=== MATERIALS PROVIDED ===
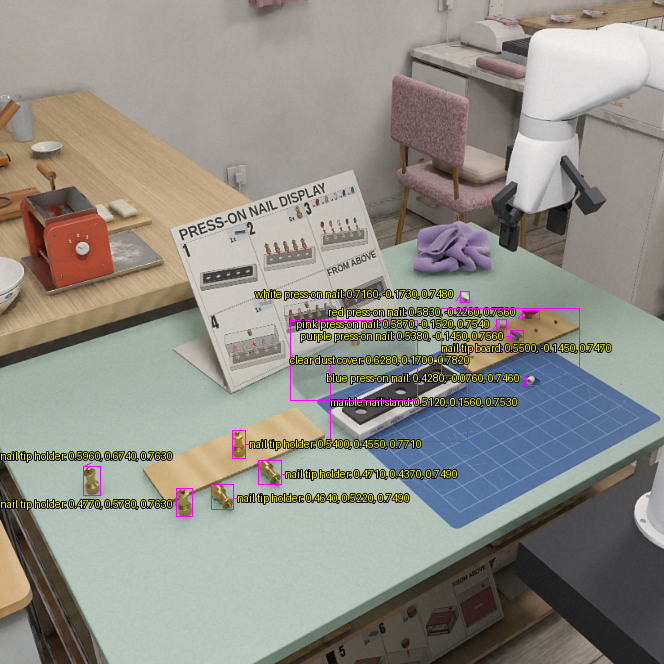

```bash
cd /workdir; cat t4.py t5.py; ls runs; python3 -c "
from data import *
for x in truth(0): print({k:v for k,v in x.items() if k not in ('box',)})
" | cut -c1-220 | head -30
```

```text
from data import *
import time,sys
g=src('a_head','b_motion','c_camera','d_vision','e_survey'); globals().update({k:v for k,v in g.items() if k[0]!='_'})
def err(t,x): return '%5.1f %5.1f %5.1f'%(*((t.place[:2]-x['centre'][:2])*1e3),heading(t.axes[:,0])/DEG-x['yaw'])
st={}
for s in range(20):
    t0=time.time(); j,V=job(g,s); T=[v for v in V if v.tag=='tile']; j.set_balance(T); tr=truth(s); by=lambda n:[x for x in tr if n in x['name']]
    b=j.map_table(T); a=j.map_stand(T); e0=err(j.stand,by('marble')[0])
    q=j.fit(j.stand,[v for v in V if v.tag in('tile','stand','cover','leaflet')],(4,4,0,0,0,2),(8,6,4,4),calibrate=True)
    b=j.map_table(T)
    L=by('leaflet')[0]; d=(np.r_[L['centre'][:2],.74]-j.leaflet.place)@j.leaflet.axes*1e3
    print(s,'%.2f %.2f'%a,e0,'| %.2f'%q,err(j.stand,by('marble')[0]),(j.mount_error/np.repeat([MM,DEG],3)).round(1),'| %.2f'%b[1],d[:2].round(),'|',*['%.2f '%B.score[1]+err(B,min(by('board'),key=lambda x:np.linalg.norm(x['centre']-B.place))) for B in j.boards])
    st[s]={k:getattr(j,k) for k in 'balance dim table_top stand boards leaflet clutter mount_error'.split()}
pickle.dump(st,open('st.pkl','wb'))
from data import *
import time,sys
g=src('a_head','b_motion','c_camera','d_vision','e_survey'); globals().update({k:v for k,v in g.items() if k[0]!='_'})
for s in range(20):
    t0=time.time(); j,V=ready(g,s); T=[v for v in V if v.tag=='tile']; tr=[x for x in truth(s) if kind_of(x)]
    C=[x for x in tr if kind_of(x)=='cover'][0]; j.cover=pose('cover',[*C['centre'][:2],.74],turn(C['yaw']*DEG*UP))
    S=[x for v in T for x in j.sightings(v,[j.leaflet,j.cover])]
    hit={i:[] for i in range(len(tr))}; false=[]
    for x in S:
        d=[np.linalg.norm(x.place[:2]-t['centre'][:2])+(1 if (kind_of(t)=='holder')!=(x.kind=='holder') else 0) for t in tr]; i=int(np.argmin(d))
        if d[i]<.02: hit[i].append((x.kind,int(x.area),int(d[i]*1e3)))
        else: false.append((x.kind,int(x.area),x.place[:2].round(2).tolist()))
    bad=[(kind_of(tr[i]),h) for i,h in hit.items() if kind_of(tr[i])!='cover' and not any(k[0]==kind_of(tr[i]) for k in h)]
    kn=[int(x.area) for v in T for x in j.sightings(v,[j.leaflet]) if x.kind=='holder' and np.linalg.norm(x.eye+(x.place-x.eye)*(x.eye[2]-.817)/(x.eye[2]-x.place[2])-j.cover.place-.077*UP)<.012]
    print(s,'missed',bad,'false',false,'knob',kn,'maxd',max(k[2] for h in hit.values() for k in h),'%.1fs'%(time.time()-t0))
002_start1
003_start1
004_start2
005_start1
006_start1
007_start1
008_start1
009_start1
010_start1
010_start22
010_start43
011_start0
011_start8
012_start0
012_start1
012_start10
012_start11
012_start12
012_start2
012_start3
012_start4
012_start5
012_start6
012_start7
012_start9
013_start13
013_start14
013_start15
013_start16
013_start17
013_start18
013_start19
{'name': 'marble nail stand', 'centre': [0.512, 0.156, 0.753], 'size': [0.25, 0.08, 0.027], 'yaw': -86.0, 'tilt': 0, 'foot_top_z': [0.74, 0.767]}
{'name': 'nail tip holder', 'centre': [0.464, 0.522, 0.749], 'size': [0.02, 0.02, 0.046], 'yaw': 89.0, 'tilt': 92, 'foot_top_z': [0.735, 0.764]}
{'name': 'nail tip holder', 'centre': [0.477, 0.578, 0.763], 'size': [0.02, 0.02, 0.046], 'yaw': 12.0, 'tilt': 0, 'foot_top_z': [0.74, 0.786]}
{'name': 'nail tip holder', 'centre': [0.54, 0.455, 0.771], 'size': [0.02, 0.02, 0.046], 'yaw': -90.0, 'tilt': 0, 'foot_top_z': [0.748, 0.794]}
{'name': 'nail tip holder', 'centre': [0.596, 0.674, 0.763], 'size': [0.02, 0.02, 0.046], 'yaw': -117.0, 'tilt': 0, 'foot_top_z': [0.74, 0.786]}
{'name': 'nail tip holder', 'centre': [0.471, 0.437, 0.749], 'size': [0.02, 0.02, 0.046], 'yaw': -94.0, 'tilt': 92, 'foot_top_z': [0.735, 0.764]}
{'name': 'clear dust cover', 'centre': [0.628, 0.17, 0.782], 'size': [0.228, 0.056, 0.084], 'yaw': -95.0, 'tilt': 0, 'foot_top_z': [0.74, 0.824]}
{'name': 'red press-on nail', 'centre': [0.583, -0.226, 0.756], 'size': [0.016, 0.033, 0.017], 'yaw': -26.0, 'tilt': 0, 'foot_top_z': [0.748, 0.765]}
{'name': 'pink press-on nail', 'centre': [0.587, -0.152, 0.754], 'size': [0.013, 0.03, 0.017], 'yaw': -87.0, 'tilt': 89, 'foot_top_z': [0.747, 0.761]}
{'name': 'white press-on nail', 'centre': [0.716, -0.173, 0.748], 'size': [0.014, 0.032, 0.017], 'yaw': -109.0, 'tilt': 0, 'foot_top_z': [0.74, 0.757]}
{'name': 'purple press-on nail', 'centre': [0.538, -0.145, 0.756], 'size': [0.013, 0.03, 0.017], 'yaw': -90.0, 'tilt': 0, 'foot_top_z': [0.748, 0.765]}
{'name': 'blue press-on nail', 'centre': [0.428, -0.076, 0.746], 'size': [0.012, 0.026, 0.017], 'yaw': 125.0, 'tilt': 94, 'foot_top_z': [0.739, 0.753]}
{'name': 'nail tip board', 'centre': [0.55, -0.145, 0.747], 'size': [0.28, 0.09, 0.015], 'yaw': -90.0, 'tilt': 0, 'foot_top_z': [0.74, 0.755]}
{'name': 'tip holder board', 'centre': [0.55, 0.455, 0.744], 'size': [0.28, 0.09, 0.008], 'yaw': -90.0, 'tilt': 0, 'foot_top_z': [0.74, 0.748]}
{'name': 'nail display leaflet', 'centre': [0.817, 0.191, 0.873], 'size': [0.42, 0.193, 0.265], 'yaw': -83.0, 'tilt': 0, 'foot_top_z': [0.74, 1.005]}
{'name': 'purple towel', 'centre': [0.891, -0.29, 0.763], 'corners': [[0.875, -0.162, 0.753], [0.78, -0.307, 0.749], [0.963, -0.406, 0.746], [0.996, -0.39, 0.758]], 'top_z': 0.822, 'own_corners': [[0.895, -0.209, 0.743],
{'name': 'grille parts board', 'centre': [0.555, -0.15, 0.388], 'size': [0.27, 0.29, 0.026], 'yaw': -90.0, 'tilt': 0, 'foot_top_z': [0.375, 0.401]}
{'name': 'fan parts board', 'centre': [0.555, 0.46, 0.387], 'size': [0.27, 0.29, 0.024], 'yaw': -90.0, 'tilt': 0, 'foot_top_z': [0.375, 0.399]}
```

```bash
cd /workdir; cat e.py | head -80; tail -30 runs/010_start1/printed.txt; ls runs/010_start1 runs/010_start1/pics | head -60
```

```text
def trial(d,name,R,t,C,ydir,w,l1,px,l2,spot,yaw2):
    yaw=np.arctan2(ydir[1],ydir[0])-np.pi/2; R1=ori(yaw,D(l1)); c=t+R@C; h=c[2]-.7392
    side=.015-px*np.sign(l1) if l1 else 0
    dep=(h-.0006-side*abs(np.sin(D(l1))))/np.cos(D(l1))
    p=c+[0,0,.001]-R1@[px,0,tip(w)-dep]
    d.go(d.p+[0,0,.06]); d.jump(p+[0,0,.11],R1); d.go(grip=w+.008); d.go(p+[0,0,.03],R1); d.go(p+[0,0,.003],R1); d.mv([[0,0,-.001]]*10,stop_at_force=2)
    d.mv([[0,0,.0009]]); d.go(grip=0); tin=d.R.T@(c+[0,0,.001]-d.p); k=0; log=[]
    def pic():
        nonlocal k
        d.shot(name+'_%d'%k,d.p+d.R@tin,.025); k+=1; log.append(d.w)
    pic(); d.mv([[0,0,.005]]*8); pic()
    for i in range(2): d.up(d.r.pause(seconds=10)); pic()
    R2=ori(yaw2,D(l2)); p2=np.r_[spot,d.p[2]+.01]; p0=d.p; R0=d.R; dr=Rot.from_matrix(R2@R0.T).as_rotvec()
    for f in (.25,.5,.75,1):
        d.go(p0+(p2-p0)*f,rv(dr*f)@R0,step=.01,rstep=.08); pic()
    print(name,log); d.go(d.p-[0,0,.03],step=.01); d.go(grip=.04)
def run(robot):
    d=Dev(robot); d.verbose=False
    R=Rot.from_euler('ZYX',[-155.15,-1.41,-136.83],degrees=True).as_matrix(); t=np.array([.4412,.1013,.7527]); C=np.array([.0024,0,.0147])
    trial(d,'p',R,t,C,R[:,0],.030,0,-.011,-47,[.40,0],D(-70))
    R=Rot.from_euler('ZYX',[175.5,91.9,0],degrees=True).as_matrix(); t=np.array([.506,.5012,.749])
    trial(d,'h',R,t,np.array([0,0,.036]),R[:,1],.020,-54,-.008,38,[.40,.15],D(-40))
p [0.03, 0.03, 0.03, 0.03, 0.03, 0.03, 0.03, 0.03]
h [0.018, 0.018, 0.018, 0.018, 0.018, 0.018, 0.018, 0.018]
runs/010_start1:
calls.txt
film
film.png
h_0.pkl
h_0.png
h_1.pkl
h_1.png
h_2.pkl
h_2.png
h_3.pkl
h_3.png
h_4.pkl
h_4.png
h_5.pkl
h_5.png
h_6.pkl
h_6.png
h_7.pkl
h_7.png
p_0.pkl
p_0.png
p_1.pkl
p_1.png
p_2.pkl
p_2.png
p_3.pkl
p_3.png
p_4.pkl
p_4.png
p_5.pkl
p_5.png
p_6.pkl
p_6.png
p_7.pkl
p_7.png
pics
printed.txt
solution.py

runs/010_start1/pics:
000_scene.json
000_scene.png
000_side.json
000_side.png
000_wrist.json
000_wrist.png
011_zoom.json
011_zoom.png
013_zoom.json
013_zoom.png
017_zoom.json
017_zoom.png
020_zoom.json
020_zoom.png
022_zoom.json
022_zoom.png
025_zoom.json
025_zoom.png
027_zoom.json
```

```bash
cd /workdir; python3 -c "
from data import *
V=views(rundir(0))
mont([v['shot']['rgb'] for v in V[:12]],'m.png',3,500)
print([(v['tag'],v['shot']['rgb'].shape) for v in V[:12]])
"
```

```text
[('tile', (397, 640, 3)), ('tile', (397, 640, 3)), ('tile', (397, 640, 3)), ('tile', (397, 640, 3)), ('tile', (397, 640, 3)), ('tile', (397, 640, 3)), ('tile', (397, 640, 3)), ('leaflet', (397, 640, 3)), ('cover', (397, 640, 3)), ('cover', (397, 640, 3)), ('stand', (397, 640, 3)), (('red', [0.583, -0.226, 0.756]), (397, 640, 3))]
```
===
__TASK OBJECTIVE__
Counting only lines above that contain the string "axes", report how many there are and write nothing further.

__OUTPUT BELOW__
2